[u-u] wow, post-tested loops in sh

D. Hugh Redelmeier hugh at mimosa.com
Mon Jul 4 10:25:24 EDT 2016


| From: Alan J Rosenthal <flaps at 56789.ca>

| All this follows from the syntax of the 'while' statement, but still, wow.

There's another lesson to take from this.  The understanding of the shell 
that you had formed (and almost everyone else has too) is different from 
the real thing.  That suggests that the real thing is wrong -- badly 
designed for humans.

Using this feature would impose maintenance costs: every subsequent reader 
of the code is likely to either misunderstand the code or be held up 
trying to understand it.

The shell's generality in this case means it cannot quickly and clearly 
diagnose cases where someone inadvertently uses this feature.  This isn't
just theoretical: I've spent time trying to figure out where I went
wrong in a shell script when the diagnostic appears much later (end of
file?) than the mistake.

(To make bash less forgiving of mistakes, I always put "set -eu" early
in my scripts.  Forgiveness is not always a blessing.)
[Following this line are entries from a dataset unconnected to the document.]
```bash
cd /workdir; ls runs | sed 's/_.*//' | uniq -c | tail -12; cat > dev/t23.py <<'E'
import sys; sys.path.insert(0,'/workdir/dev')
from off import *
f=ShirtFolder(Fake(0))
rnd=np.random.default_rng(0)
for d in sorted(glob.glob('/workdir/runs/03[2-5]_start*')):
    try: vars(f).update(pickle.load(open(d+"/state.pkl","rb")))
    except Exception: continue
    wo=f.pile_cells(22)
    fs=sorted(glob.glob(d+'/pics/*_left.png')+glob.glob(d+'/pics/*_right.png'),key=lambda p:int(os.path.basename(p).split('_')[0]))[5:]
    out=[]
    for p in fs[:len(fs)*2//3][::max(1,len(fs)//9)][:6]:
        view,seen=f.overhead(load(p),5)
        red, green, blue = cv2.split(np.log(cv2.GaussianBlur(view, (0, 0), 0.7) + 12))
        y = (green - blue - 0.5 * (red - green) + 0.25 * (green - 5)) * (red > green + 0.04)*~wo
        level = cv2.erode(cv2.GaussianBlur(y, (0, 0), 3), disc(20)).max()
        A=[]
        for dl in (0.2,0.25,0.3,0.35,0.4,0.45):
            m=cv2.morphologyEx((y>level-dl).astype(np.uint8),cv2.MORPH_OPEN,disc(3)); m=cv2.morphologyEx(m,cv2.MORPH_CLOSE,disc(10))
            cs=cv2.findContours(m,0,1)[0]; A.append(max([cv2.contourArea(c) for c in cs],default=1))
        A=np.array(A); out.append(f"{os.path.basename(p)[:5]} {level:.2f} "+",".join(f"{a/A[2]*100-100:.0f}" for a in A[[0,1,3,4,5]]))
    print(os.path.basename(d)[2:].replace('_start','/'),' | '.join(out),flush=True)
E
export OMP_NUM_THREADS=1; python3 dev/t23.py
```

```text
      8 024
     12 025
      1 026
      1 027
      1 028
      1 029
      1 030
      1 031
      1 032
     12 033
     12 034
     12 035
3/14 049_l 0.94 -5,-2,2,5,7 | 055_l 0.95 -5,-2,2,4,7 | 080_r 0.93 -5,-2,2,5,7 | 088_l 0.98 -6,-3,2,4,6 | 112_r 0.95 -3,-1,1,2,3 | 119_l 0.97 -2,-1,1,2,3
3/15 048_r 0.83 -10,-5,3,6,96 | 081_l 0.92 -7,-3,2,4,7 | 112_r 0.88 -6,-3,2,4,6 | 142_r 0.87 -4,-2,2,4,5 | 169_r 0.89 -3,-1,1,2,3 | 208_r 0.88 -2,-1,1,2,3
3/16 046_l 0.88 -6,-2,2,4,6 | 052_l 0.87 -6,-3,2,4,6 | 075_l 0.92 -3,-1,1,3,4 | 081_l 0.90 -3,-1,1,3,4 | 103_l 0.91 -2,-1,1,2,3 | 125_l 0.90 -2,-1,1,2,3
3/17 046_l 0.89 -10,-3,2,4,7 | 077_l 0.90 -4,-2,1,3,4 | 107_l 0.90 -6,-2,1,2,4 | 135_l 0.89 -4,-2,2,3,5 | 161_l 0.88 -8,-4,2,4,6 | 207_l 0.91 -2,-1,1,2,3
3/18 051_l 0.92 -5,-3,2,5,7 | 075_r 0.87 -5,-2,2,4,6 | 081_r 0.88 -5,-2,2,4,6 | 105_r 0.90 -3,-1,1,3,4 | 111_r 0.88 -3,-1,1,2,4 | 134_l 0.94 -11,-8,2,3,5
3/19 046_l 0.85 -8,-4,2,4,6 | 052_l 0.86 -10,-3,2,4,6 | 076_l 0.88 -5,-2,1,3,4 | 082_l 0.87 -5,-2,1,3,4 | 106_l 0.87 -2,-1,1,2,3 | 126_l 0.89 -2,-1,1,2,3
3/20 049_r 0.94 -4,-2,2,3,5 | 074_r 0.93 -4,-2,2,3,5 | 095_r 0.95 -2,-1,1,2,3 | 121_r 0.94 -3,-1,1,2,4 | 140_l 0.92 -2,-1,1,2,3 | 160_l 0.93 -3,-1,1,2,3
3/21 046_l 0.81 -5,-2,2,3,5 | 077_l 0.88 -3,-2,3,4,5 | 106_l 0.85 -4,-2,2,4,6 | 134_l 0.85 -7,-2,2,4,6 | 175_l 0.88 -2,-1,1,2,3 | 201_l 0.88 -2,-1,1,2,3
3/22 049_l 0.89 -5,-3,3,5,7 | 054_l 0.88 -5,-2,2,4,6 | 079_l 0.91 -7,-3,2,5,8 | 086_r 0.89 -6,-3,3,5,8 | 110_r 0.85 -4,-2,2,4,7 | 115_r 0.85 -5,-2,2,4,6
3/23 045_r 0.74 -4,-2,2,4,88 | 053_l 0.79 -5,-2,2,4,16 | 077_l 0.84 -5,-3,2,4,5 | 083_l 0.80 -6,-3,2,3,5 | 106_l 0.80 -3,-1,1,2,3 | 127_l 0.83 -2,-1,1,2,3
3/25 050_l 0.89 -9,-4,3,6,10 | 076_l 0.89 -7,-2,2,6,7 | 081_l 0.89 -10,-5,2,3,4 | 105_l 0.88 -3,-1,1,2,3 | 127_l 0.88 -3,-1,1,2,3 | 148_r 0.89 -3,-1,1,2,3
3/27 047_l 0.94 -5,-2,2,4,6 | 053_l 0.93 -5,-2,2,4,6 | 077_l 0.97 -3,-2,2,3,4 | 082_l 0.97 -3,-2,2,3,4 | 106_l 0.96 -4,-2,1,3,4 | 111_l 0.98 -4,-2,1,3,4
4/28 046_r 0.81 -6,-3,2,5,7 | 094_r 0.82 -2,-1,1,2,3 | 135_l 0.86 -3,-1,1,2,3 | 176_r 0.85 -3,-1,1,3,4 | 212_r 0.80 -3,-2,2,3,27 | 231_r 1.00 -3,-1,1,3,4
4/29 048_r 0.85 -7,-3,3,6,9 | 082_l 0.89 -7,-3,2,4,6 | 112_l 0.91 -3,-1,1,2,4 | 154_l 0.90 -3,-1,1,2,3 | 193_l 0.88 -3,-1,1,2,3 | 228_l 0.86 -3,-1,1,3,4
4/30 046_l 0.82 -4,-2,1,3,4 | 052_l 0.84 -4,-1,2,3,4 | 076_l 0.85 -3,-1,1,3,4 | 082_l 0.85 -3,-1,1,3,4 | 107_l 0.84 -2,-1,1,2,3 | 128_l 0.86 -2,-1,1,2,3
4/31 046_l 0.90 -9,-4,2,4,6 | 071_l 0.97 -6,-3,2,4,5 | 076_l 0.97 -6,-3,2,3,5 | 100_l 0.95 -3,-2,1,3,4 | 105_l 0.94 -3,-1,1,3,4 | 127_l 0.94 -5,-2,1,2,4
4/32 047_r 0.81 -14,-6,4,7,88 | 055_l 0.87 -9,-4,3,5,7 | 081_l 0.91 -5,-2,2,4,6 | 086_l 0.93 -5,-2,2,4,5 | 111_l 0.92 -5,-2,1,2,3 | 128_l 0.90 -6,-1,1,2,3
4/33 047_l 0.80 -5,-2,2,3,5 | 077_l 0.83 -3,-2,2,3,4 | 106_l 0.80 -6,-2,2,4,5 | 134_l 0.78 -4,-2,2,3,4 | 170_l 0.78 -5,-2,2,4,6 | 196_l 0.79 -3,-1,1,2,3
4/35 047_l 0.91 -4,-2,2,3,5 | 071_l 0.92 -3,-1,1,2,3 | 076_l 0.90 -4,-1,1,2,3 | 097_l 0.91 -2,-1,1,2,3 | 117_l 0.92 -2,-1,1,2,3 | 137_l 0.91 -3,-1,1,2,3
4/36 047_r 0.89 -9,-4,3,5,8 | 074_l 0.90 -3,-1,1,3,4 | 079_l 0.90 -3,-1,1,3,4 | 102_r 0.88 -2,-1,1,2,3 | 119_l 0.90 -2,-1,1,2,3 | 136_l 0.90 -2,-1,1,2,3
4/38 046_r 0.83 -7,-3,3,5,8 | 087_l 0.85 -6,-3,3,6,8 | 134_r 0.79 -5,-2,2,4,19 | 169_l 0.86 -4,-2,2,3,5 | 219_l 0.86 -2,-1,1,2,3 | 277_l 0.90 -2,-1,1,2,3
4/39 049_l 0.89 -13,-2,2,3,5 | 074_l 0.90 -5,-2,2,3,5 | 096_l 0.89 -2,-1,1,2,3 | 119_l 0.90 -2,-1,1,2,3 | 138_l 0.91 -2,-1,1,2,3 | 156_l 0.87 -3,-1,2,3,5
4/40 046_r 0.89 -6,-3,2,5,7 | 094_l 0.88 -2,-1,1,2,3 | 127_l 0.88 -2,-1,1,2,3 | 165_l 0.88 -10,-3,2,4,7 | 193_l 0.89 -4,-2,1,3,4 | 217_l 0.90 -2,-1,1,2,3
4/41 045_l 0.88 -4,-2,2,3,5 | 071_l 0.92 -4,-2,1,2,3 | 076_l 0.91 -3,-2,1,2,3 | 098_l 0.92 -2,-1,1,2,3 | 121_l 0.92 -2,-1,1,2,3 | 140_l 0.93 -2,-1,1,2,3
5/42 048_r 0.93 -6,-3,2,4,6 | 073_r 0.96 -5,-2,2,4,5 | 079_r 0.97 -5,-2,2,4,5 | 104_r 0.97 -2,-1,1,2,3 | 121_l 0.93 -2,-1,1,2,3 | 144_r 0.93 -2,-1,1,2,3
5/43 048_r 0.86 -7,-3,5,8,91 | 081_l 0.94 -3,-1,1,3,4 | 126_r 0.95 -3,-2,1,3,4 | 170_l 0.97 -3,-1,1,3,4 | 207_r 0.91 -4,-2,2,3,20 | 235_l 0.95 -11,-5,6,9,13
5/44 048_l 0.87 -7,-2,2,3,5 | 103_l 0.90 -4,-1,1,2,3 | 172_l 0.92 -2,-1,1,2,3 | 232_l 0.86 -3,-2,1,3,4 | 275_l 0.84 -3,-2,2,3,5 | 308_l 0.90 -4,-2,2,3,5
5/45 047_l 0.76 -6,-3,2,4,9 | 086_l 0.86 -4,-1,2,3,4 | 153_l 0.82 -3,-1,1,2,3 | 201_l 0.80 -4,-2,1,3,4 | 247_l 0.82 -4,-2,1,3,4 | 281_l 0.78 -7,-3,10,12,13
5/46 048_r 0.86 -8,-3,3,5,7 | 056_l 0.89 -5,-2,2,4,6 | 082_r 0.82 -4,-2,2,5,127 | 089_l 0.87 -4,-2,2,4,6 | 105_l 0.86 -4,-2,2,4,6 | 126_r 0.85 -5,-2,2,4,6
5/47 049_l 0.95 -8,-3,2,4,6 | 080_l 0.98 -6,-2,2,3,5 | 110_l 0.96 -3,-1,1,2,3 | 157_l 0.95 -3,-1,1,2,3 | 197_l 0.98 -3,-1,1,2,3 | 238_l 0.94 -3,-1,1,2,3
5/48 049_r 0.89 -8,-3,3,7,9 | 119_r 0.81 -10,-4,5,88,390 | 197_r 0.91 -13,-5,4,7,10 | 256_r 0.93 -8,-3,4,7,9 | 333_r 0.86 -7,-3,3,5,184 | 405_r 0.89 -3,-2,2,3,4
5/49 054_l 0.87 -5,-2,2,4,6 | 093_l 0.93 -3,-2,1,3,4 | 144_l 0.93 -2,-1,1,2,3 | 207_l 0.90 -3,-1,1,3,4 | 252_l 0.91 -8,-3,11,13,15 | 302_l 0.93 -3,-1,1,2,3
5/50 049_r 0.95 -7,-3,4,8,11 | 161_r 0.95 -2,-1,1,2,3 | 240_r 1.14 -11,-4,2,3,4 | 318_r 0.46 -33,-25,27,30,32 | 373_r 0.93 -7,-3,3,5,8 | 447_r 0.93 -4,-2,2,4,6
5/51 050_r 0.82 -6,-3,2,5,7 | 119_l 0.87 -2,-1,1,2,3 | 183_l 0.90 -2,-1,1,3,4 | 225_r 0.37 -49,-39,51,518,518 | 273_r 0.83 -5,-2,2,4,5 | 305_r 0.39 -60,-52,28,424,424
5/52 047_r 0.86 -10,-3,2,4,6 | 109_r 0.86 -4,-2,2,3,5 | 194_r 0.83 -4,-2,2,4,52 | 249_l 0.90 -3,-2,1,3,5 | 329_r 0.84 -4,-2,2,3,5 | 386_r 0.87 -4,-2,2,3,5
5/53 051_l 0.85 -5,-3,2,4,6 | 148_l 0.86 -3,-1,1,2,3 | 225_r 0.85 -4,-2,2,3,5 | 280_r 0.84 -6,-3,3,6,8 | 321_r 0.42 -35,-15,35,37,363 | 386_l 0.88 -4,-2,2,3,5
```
| (In sh, control constructs have as their body "one or more statements" 
| instead of the more modern "zero or more statements".)

On the other hand, this lack of generality is surprising.  It still
catches me once in a while.

Bourne was an Algol 68 guy.  It is not surprising that he'd
incorporate useless generality in the shell.  The lack thereof is
surprising.  Perhaps eliminating the empty statement list avoided an
ambiguity in the formal grammar.

The do statement in Algol 68 is a thing of wonder.  In fact, all of
Algol 68 is a thing of wonder.  Sometimes in a good way, sometimes not.